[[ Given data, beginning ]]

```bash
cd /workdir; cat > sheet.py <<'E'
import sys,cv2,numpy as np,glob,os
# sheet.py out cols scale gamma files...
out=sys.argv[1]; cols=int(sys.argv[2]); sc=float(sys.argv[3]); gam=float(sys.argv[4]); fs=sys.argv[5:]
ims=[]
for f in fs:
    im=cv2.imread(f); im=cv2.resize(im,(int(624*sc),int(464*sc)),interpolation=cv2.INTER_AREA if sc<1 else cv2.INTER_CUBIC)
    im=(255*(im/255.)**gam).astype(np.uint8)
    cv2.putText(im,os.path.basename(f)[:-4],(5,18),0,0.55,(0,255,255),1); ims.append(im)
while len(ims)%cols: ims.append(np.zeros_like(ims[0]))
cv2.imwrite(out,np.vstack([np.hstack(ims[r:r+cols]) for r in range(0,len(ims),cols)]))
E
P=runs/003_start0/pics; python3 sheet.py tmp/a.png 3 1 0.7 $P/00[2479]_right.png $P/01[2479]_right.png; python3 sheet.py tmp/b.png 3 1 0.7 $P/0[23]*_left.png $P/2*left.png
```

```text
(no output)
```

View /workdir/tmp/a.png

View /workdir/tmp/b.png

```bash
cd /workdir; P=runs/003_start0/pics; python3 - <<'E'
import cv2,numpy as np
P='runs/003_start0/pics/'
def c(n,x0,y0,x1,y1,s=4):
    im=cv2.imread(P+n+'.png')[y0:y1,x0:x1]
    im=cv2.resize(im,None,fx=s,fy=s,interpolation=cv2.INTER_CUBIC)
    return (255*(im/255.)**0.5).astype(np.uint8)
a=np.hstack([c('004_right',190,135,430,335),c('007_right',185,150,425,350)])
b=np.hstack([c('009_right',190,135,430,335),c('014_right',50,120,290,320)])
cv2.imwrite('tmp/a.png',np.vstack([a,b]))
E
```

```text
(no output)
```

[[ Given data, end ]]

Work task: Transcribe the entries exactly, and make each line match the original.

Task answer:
```bash
cd /workdir; cat > sheet.py <<'E'
import sys,cv2,numpy as np,glob,os
# sheet.py out cols scale gamma files...
out=sys.argv[1]; cols=int(sys.argv[2]); sc=float(sys.argv[3]); gam=float(sys.argv[4]); fs=sys.argv[5:]
ims=[]
for f in fs:
    im=cv2.imread(f); im=cv2.resize(im,(int(624*sc),int(464*sc)),interpolation=cv2.INTER_AREA if sc<1 else cv2.INTER_CUBIC)
    im=(255*(im/255.)**gam).astype(np.uint8)
    cv2.putText(im,os.path.basename(f)[:-4],(5,18),0,0.55,(0,255,255),1); ims.append(im)
while len(ims)%cols: ims.append(np.zeros_like(ims[0]))
cv2.imwrite(out,np.vstack([np.hstack(ims[r:r+cols]) for r in range(0,len(ims),cols)]))
E
P=runs/003_start0/pics; python3 sheet.py tmp/a.png 3 1 0.7 $P/00[2479]_right.png $P/01[2479]_right.png; python3 sheet.py tmp/b.png 3 1 0.7 $P/0[23]*_left.png $P/2*left.png
```

```text
(no output)
```

View /workdir/tmp/a.png

View /workdir/tmp/b.png

```bash
cd /workdir; P=runs/003_start0/pics; python3 - <<'E'
import cv2,numpy as np
P='runs/003_start0/pics/'
def c(n,x0,y0,x1,y1,s=4):
    im=cv2.imread(P+n+'.png')[y0:y1,x0:x1]
    im=cv2.resize(im,None,fx=s,fy=s,interpolation=cv2.INTER_CUBIC)
    return (255*(im/255.)**0.5).astype(np.uint8)
a=np.hstack([c('004_right',190,135,430,335),c('007_right',185,150,425,350)])
b=np.hstack([c('009_right',190,135,430,335),c('014_right',50,120,290,320)])
cv2.imwrite('tmp/a.png',np.vstack([a,b]))
E
```

```text
(no output)
```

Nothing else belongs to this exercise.